Acontece em alguns processos arbitrais que um dos árbitros apresente um voto divergente dos demais membros do tribunal arbitral, em menor ou em maior extensão e profundidade. Talvez algum leitor já possa ter sido parte em um procedimento em que essa situação ocorreu, como advogado de uma das partes ou mesmo como uma delas. Poder-se-ia argumentar que no Judiciário os votos divergentes seriam aceitáveis, tendo em vista heterogeneidade dos julgadores nos tribunais, consideradas as suas concepções sobre o caso sob julgamento. Mas isso seria não tão bem entendido em tribunais arbitrais, formados tão somente por três árbitros. Isto porque, em tese escolhidos pelo seu saber jurídico especializado quanto à matéria a ser decidida, seria de se esperar que houvesse unanimidade nas decisões prolatadas.
Por mais que essa expectativa tenha certo fundamento, mesmo considerados os três árbitros como dominadores plenos do problema jurídico por eles enfrentado em um processo arbitral – e que pode se desdobrar em algumas vertentes no seu curso – essa verdade não é absoluta, porque no direito elas não existem, sempre considerados os fatores envolvidos, sujeitos a interpretações diversas pelos membros do tribunal arbitral.

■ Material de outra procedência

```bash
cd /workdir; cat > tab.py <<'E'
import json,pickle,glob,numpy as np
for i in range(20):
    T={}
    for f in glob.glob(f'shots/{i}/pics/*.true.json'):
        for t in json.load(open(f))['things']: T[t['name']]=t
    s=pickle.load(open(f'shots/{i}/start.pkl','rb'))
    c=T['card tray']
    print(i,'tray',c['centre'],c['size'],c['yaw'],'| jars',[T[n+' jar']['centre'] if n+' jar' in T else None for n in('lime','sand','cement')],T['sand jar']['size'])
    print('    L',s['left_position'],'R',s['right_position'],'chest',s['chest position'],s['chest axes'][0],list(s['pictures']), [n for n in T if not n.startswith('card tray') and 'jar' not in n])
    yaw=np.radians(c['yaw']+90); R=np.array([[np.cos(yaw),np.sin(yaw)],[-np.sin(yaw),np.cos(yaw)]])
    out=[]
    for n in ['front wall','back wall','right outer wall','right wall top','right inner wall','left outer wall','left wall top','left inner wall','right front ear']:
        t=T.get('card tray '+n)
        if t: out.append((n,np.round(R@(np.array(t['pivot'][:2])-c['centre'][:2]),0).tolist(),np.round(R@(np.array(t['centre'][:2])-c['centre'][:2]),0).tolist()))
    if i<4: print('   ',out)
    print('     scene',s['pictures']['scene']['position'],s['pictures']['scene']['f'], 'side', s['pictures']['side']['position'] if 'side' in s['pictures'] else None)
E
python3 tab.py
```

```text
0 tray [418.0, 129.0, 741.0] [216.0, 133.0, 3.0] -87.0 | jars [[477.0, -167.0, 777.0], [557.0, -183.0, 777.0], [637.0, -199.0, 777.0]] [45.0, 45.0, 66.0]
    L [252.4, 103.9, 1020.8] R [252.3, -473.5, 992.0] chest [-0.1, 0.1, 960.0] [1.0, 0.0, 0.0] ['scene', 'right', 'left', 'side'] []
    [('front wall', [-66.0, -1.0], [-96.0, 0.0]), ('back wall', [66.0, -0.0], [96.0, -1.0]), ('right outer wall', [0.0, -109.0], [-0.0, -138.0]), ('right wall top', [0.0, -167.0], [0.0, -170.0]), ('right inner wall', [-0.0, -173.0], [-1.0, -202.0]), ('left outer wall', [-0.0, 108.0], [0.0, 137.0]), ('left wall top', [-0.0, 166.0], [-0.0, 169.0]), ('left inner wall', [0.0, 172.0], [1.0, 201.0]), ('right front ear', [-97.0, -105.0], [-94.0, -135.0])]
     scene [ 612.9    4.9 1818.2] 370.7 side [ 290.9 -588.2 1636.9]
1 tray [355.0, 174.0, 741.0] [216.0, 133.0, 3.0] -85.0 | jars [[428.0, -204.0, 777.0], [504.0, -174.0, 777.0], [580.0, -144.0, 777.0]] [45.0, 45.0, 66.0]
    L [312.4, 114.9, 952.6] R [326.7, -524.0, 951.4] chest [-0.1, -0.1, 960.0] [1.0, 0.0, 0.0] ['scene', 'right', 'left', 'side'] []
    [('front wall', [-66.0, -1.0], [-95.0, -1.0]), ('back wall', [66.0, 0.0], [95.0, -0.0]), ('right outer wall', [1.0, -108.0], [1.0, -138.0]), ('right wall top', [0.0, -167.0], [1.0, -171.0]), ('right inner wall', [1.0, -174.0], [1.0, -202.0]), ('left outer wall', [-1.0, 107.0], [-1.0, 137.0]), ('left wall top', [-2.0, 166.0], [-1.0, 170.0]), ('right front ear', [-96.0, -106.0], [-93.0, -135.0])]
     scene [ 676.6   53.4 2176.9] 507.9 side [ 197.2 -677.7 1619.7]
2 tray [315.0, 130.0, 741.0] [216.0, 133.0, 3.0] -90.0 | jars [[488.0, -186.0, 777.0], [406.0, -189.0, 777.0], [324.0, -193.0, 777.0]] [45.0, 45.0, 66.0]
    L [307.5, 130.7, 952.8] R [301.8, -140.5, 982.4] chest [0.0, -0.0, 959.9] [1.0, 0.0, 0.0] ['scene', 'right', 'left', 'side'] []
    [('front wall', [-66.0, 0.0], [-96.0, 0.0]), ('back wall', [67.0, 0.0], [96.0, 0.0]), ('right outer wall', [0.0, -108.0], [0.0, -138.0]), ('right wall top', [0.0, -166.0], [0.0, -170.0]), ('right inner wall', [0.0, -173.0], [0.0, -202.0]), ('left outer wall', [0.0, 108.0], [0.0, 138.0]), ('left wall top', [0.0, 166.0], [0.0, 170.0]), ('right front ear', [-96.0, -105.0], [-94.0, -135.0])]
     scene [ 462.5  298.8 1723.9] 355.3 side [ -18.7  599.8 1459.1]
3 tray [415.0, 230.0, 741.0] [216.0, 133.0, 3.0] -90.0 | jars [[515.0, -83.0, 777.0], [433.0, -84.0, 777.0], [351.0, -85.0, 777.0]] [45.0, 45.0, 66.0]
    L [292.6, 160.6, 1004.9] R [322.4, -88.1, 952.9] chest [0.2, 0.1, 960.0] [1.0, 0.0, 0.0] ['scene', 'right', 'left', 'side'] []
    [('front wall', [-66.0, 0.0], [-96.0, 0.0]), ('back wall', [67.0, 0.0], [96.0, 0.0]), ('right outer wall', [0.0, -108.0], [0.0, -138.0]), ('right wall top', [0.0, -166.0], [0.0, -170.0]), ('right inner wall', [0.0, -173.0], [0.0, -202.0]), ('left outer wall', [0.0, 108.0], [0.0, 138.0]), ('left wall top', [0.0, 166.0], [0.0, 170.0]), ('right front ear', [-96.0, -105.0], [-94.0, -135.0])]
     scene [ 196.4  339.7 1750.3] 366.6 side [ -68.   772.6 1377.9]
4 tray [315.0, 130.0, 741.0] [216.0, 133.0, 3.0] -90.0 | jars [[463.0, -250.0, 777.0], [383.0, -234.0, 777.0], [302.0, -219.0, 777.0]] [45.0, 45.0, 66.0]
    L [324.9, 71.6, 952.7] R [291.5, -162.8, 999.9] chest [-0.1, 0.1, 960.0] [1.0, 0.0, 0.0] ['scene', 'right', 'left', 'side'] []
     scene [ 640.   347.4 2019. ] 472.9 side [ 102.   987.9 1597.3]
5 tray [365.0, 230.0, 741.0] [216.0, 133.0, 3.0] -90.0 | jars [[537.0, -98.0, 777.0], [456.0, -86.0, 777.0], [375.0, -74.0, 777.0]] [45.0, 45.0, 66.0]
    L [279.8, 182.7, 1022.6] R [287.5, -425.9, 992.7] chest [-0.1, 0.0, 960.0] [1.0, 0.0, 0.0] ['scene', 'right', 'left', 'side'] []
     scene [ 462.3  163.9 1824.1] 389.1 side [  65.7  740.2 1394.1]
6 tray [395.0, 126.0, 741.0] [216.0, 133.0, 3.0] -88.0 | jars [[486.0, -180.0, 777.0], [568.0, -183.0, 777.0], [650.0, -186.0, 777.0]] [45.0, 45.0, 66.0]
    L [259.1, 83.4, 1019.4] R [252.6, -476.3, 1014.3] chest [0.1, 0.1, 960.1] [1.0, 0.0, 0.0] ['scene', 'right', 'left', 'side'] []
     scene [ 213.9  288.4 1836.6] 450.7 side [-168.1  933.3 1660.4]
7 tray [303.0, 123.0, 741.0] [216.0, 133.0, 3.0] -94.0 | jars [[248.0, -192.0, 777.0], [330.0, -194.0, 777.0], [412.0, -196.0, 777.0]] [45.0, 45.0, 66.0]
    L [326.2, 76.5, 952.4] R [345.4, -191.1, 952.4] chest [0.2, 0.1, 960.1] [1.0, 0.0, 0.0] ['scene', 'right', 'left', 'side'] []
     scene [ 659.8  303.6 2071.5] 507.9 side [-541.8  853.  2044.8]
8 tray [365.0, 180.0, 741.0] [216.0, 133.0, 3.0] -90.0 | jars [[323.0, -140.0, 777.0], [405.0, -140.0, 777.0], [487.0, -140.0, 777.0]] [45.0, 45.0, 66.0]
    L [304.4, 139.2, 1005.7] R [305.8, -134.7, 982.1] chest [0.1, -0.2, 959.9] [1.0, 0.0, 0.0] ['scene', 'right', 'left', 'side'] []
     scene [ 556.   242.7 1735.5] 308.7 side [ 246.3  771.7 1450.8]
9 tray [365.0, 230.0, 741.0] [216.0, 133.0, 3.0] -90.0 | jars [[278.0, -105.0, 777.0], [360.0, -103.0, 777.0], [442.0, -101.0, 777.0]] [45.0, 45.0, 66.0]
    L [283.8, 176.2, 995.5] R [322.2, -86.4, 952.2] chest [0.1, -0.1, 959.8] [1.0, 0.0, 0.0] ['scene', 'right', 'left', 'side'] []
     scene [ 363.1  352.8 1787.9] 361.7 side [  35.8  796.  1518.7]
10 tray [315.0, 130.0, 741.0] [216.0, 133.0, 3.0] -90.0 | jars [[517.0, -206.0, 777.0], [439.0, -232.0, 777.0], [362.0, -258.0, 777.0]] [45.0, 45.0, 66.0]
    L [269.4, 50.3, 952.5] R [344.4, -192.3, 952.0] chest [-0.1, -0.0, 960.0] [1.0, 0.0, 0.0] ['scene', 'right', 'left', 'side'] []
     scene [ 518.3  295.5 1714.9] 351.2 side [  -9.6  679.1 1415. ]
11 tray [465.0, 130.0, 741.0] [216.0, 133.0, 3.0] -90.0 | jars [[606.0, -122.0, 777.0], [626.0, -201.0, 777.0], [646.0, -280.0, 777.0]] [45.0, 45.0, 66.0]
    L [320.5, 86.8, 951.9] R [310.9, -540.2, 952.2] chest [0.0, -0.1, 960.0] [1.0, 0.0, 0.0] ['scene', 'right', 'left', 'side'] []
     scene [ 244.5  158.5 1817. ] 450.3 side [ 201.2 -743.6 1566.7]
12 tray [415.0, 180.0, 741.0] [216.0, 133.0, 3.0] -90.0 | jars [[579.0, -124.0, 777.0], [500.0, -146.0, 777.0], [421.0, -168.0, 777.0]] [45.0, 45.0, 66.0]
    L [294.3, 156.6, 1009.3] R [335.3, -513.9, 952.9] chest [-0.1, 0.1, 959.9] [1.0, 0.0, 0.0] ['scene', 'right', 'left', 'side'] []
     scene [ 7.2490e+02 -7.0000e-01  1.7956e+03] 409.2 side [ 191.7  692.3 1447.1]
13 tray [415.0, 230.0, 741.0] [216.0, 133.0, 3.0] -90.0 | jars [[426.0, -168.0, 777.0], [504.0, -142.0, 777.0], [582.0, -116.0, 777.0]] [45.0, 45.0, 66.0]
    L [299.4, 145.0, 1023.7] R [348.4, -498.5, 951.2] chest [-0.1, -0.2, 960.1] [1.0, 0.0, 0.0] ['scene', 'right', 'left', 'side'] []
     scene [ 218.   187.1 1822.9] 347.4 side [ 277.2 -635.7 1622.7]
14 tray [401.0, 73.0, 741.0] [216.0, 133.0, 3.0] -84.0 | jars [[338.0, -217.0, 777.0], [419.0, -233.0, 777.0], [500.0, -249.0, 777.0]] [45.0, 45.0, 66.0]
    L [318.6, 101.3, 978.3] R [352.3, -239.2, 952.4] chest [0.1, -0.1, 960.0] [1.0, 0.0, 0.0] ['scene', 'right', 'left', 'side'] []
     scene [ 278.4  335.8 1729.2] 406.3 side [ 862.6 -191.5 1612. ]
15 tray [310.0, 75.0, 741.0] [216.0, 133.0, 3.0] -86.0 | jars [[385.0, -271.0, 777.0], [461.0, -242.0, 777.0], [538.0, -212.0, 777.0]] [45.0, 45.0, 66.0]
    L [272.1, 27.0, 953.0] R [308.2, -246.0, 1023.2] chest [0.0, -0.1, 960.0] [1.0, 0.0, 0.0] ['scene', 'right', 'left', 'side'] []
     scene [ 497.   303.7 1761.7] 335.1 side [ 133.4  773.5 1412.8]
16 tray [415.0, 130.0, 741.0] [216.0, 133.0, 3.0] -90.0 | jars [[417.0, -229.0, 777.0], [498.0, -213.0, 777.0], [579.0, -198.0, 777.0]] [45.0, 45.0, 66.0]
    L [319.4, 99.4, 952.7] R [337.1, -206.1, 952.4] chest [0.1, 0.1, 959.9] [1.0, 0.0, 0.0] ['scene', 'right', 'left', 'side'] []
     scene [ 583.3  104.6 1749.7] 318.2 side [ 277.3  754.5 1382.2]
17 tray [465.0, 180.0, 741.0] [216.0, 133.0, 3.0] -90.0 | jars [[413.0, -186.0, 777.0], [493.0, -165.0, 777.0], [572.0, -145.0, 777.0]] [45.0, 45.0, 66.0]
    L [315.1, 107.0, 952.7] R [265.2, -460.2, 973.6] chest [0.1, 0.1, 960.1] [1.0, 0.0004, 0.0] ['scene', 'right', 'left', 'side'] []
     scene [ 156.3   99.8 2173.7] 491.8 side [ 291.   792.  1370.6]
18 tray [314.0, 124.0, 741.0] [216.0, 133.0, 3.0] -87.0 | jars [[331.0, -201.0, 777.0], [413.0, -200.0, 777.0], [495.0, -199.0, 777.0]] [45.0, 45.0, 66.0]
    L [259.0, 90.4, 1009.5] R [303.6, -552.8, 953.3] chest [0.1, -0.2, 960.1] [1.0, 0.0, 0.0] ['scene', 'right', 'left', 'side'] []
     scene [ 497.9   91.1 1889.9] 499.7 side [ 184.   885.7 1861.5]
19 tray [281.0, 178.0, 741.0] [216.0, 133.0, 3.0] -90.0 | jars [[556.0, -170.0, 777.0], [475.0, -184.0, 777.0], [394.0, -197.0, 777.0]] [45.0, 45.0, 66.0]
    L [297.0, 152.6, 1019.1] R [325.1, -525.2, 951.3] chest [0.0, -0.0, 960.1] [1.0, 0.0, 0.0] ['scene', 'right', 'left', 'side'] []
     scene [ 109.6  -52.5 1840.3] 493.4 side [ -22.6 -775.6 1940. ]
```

Se tomarmos a física, uma verdade absoluta que nela apuramos é a da velocidade da luz, de 300 mil quilômetros por segundo. Na matemática, a partir de que dois mais dois sempre somam quatro, infinitas outras verdades absolutas se apresentam, do que resultam segurança e certeza na sua aplicação, proporcionando viagens ao espaço sideral sem erros na navegação.
Mas quando o operador navega no direito, o que mais se pode alcançar é um mínimo de possibilidade de erro desde a construção da norma, até chegar aos seus destinatários, que devem pautar as suas condutas nos limites de segurança e de certeza que possam ser alcançados de forma ótima, em termos de incentivos positivos e negativos por aquela construídos, em relação às suas condutas.
Lembre-se que em uma das acepções do direito, ele se assenta em três pilares fundamentais, fato, valor e norma, objeto do pensamento de importantes juristas, tal como Miguel Reale aqui no Brasil, para quem o direito se expressa por meio de uma integração normativa de fatos, de acordo com os valores aplicáveis[1].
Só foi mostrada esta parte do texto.